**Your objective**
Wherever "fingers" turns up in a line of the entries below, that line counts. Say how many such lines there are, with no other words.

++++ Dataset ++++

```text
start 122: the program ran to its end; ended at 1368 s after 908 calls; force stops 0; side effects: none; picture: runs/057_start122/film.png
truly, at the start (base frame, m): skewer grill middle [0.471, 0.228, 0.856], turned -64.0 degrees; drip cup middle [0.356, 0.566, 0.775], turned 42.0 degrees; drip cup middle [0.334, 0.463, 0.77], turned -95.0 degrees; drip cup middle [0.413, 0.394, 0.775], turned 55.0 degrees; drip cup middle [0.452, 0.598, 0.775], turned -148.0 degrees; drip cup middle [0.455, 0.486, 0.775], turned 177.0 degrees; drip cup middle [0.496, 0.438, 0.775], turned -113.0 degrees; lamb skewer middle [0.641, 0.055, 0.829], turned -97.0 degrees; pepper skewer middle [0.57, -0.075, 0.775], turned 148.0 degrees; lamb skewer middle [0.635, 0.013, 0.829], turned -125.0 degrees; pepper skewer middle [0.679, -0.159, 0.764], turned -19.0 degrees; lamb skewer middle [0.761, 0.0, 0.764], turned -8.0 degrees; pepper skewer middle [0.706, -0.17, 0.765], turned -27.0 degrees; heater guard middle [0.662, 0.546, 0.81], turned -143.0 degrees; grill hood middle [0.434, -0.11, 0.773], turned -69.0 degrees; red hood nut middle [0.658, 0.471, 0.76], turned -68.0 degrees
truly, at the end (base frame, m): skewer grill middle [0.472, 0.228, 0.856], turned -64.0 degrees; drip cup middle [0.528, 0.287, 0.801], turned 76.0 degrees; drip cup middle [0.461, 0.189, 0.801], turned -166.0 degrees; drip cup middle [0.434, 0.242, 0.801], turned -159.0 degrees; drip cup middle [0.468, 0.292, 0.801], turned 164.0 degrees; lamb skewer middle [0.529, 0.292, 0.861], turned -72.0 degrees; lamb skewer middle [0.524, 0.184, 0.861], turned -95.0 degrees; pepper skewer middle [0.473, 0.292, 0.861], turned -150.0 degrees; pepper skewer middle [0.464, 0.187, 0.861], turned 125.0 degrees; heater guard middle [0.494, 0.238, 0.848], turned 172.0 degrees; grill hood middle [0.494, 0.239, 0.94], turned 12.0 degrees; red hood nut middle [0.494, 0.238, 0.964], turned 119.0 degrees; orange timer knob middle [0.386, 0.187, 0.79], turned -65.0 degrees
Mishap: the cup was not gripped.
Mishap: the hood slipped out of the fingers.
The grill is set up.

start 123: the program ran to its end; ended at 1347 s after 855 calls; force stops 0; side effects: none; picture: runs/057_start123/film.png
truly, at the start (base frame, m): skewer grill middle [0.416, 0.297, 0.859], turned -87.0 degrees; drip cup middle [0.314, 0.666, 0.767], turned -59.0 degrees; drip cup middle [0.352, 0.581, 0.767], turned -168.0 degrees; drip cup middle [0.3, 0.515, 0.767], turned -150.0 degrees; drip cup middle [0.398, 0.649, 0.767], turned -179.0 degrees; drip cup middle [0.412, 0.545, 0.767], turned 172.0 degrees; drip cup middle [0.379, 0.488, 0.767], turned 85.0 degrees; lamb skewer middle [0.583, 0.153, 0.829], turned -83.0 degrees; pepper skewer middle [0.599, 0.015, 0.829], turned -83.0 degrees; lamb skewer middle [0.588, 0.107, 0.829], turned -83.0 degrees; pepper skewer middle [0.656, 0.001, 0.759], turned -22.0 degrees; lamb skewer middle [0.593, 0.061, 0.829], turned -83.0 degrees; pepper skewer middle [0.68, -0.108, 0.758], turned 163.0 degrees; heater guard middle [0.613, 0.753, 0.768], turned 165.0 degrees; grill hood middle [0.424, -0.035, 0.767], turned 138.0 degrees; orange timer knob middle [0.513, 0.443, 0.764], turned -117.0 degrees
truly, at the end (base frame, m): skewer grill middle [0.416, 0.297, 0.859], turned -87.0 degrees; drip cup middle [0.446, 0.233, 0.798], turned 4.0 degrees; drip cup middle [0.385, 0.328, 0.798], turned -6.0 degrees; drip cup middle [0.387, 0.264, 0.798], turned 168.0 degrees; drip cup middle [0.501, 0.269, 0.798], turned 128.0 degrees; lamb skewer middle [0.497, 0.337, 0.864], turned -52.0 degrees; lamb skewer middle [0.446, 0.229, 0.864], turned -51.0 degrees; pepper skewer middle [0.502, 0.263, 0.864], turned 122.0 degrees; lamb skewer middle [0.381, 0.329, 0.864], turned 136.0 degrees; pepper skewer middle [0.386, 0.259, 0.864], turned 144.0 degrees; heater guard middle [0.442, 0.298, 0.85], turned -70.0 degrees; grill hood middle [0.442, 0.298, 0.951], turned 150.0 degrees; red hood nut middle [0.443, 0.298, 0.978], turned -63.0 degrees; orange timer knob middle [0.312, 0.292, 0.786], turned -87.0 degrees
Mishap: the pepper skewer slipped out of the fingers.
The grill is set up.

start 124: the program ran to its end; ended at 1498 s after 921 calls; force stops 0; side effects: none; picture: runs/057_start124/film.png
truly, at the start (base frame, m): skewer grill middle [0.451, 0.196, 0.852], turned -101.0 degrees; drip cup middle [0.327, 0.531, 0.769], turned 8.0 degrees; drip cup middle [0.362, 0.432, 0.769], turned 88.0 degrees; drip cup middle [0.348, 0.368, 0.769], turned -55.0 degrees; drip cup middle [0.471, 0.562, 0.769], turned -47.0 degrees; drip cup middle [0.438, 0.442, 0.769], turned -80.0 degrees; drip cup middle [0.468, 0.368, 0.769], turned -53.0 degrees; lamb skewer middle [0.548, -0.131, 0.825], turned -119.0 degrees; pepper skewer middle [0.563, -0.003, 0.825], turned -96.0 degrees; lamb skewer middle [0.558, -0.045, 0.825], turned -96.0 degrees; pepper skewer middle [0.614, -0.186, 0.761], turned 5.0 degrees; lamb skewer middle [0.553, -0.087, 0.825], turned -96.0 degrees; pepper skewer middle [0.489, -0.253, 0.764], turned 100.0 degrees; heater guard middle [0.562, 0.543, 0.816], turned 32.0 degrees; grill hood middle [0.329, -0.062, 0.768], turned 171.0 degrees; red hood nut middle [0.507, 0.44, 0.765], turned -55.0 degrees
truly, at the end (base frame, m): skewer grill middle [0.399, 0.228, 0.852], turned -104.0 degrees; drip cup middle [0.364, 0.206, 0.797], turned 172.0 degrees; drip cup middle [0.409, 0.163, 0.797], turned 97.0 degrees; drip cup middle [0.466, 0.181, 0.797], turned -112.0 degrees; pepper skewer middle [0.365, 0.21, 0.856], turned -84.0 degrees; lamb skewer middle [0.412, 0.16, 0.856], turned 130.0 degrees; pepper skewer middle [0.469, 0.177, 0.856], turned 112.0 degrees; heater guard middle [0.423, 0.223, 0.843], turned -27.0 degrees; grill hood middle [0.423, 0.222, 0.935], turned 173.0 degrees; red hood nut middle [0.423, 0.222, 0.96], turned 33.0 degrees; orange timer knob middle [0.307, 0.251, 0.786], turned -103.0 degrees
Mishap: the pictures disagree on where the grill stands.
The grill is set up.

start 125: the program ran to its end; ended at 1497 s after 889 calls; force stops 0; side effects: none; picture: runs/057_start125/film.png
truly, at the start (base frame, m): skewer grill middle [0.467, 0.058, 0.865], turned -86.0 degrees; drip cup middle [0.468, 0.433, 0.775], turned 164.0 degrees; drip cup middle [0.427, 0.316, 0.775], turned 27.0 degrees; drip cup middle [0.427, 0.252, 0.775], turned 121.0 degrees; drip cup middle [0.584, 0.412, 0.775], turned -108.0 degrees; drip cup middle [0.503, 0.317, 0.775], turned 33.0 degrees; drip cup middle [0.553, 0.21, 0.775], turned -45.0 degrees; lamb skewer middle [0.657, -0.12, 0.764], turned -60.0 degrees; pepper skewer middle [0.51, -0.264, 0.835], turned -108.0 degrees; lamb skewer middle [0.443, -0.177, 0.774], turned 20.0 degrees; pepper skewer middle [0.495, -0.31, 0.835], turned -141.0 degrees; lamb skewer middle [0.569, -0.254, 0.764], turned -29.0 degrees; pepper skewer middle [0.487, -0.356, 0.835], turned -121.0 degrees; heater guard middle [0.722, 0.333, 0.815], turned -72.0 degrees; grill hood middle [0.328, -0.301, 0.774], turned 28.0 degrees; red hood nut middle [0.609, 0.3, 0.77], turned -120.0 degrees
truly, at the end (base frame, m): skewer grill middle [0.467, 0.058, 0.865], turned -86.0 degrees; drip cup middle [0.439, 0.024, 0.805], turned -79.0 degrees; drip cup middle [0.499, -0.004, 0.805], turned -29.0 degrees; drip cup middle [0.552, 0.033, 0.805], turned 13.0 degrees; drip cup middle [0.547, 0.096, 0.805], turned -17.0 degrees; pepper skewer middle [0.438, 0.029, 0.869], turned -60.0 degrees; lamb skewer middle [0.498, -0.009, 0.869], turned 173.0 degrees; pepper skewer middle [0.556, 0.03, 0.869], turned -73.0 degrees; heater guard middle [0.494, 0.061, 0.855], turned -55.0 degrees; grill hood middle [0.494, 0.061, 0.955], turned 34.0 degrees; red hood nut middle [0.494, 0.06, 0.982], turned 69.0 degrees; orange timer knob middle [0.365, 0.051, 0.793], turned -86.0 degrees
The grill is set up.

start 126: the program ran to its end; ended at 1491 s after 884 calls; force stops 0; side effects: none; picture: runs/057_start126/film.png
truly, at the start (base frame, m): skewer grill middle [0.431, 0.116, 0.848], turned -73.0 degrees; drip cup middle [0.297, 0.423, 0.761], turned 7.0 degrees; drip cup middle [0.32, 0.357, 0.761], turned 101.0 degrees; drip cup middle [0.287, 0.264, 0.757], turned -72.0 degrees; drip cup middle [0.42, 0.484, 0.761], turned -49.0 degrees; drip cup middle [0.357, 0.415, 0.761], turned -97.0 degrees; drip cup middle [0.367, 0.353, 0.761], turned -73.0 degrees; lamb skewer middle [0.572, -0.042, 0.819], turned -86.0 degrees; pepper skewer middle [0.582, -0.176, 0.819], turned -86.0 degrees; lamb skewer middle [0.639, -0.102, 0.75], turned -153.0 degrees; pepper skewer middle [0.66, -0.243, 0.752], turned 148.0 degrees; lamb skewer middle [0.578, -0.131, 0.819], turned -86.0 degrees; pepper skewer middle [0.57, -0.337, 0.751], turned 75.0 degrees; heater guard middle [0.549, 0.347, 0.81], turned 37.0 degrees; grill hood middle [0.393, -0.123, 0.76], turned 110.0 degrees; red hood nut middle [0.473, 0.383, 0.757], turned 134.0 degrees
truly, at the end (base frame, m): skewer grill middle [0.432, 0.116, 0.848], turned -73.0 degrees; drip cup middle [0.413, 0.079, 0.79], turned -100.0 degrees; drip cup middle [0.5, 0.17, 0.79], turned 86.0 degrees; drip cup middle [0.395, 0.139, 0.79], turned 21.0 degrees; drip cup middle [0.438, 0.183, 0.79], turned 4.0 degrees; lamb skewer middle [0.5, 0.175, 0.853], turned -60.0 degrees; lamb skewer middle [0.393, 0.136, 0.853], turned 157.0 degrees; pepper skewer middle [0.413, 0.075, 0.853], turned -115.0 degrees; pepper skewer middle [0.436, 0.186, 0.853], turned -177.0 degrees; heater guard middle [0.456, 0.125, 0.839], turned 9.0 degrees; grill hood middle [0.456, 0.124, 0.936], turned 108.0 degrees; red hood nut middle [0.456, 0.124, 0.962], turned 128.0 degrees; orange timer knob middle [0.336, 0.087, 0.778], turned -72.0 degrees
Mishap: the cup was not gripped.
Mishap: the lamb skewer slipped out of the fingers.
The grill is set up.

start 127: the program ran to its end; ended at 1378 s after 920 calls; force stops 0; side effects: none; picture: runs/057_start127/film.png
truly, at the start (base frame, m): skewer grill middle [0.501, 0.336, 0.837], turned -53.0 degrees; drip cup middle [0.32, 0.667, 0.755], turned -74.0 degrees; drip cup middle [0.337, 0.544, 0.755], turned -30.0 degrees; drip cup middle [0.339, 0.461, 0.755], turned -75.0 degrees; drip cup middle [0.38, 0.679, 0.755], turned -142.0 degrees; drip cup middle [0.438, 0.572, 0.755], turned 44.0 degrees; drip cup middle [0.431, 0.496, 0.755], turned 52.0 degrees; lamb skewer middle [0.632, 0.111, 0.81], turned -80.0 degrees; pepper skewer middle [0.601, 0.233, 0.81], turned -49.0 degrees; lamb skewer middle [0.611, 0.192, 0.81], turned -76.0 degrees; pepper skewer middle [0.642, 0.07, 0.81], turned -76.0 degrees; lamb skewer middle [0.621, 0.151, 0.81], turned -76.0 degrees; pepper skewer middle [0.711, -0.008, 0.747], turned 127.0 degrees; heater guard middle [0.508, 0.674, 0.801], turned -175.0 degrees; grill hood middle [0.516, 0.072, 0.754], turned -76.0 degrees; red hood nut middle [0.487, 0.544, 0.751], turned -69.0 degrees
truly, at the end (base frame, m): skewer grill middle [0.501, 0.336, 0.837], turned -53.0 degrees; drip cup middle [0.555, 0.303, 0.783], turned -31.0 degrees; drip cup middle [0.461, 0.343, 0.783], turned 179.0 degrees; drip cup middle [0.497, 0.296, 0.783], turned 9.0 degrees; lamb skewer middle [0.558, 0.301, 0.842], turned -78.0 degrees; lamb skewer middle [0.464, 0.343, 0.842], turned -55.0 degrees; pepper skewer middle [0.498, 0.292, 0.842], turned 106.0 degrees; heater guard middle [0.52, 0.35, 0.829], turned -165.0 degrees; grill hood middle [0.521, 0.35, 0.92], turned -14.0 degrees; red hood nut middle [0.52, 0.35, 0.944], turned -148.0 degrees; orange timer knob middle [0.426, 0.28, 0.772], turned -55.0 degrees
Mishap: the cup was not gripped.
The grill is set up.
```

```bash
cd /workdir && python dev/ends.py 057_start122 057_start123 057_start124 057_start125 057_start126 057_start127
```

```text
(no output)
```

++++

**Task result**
3